По существу, признание самой религиозности  необязательной, факультативной составляющей культуры, недвусмысленное отделение  светской власти от церкви и подчинение церкви государству представляли собой  взрывные факторы динамики русской  культуры. При этом религиозная часть русской культуры фактически уходила на периферию национально-исторического развития и утрачивала ряд прежде ничем не заменимых смысловых и регулятивных функций (хотя для большинства населения России именно она оставалась основой жизни, была естественной и привычной), а новообразовавшаяся секулярная, светская культура, напротив, обретала всё новые и разнообразные функции и укоренялась в центре официальной, государственной культурной и общественной жизни, принимая самодовлеющий характер (хотя она и являлась культурой образованного меньшинства, дворянской элиты). Таким образом, оппозиция религиозного и светского дополнялась в петровское время противопоставлением центра и периферии, просвещенного меньшинства – непросвещенному большинству, целенаправленной государственной культурной политики – спонтанной и стихийной народной культуре.
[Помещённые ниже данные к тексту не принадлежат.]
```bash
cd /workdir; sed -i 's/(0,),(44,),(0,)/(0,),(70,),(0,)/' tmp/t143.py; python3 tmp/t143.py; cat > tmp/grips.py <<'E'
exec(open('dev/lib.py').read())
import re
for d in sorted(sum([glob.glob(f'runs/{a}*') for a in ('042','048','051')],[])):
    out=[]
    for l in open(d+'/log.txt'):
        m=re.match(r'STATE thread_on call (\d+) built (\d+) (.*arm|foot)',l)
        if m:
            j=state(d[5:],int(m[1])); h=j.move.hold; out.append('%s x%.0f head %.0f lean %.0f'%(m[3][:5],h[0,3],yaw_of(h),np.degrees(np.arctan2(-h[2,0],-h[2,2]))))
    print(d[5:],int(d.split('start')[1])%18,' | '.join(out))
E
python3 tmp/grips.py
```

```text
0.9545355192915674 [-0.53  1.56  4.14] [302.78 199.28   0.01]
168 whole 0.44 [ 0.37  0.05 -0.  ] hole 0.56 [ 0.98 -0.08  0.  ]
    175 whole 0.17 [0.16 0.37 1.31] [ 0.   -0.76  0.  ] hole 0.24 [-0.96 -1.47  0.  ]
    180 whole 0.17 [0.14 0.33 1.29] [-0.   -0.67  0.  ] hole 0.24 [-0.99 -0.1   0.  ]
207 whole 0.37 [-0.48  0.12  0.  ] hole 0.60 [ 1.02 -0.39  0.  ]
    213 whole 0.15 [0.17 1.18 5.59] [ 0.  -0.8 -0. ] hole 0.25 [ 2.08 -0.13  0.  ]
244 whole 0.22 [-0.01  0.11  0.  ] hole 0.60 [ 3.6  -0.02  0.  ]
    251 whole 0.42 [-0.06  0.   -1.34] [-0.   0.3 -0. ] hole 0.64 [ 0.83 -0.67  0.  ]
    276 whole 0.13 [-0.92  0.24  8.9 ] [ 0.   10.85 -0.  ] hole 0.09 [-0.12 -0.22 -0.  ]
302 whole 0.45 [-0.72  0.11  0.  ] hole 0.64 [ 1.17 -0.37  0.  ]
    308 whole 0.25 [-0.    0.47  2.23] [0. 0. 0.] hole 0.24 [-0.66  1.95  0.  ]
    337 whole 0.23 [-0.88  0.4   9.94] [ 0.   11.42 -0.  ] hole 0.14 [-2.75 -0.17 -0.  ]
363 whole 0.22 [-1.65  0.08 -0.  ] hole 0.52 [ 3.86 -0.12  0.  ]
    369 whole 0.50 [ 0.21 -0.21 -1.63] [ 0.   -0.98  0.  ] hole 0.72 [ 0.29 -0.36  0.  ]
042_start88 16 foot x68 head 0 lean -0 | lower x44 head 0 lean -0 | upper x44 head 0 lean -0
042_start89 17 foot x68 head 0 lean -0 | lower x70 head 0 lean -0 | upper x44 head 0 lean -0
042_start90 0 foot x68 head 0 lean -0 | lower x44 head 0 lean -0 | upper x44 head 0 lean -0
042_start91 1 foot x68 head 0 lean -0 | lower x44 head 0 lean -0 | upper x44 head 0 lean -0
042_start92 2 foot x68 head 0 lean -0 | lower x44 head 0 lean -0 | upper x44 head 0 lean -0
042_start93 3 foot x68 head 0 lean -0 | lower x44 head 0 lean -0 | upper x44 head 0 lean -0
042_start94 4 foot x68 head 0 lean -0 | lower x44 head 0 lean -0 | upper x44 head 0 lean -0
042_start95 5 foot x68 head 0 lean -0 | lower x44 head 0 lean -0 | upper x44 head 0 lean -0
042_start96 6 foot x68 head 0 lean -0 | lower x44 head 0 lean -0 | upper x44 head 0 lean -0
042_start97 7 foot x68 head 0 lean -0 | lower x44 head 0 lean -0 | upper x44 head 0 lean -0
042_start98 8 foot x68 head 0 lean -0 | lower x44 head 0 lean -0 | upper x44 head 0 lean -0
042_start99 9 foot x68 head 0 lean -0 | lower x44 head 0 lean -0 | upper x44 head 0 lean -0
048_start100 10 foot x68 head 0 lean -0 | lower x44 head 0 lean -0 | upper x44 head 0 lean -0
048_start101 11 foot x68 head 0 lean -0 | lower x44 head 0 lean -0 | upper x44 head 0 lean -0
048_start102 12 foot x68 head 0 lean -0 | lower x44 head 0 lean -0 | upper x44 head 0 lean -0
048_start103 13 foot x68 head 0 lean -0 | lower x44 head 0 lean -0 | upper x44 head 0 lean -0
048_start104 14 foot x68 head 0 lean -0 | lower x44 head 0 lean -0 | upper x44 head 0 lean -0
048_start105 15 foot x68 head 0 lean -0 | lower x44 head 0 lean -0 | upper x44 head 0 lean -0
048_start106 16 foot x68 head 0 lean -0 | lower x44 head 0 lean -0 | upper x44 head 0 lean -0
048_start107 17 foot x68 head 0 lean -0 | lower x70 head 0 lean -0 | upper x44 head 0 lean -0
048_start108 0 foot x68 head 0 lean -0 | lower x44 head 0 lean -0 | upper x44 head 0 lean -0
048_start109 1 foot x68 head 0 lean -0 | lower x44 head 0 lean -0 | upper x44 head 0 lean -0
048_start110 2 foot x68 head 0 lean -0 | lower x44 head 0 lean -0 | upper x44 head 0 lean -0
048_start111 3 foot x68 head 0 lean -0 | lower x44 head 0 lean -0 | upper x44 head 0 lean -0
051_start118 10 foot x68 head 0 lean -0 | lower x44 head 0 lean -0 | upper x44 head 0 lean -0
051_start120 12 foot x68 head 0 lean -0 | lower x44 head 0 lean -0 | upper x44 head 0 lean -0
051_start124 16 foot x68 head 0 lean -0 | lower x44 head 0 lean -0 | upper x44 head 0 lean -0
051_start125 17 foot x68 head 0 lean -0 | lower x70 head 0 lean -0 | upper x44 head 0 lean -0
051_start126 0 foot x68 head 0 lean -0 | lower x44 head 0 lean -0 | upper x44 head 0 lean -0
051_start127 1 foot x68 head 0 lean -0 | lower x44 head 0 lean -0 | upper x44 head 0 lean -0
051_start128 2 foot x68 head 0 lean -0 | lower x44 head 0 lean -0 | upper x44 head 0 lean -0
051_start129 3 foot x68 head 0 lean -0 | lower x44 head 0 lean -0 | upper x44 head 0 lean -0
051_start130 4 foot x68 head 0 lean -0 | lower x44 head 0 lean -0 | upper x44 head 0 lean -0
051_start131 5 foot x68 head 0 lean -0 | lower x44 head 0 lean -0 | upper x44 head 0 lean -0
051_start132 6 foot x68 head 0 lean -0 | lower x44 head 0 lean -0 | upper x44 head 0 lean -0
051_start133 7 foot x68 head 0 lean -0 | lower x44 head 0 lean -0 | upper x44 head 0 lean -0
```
В то же время  осуществленная Петром I церковная  реформа, вытесняя из государственного обихода традиционно понимаемую святость и сакральные ценности “православной  цивилизации” Святой Руси, но объективно не имея возможности (как, впрочем, и желания) изъять из жизни и русской культуры саму религиозность как таковую, тем самым способствовала сакрализации важнейших светских институтов и феноменов культуры (в том числе тех, что в принципе не включались в кругозор верующего человека и понимались скорее как антипод святости, нежели как ее мирской аналог), заместивших собой религиозный культ. Это вело, с одной стороны, к отчуждению светской власти от религии (вплоть до признания ее властью Антихриста, например, старообрядцами), с другой стороны – к порождению и распространению в массовом сознании нового и специфического для русской культуры феномена – “светской святости” (акад. А. Панченко), заключавшегося в экстраполяции атрибутов культовой святости на нерелигиозные предметы и явления.

“Светская святость” выражалась в таких  различных по своему характеру и  далеко отстоящих друг от друга явлениях, как политическая сакрализация личности монарха (культ Петра I, Екатерины II и др.), культ государства и  нации, русской армии и флота  и их военных побед, государственное  и национальное самодовольство, идеологическая сакрализация классиков культуры (ярко заявившая о себе по отношению  к отечественной литературе уже  в XVIII, но, особенно, в XIX в.: апология энциклопедизма М. Ломоносова, поэтического дара Г. Державина, исторических и лингвистических заслуг Н. Карамзина; эстетический культ А. Пушкина и борьба за первое место на “литературном Олимпе”), возникновение и дальнейшее обострение критической и философской полемики, направленной на сакрализацию тех или иных идей, норм, ценностей, самоутверждение наук естественных и гуманитарных, – философии и искусств.

Именно в  это время стала складываться столь характерная в дальнейшем для русской культуры способность  “религиозной энергии русской души”  переключаться и направляться к  целям, которые “не являются уже  религиозными” (Н. Бердяев), т. е. к целям  социальным, научным, художественным, политическим и т. д., ярко заявившая  о себе уже в увлечении русских  общественно-политических и культурных деятелей XVIII в. масонством и внеконфессиональным мистицизмом (А. Сумароков, М. Щербатов, И. Елагин, И. Лопухин, И. Тургенев, М. Херасков, В. Майков, Н. Новиков, И. Шварц, А. Суворов, Павел I и др.). Исследователь русского масонства академик А. Пыпин замечал, что широкое распространение масонства было популярно между умами, “вышедшими из простого невежества”, еще “мало воспитанными настоящей наукой”. По существу, масонство среди отечественных неофитов научного мышления казалось особого рода наукой, формой сокровенного знания о мире, будучи на самом деле функцией религиозного, а часто и мифологического сознания, замещавшей собою положительные науки и выдававшей себя за таковую, представлявшей иррациональное в рациональной форме и наоборот.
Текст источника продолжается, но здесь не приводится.